Anyway,look at early talkies and movies through say the very early '60. Boys learned how to be suave from the likes of Cary Grant,Fred Astaire,David Niven,and many whose names you may not even know.Boys and girls learned how to kiss from watching it done on screen.People looked at how the homes of the very rich were decorated,Hollywood style,and as with clothes and hairdos and yearned to copy them in real life,as best they could.Parents were fonts of wisdom,bad behaviors only gave one grief or worse...death!Movies were a BIG thing and they greatly influenced ALL Americans!

And people DRESSED UP to go to the movies,it was a social event;unlike today.They didn't talk to each other,they didn't talk at the screen,they didn't fight,and there were ushers who ejected people,if they acted up.

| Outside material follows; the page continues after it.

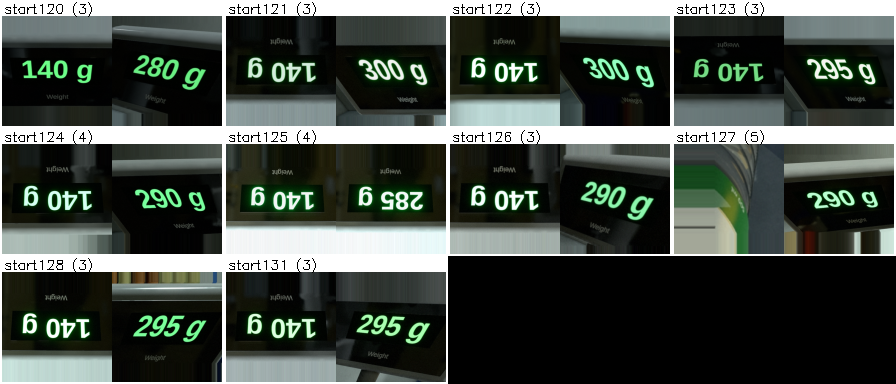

Fast forward to today and the movies are garbage,full of technical effects,lousy acting,worse scripts,and the audiences don't know how to behave at all.

T.V. has been used as a babysitter for longer than the late '70s.

The death knell to a civilized America was the damned hippies,but the rot began to seep on a bit earlier than that.

And popular culture has actually been excruciatingly pervasive,for more than 100 years here.But we can talk about that another time.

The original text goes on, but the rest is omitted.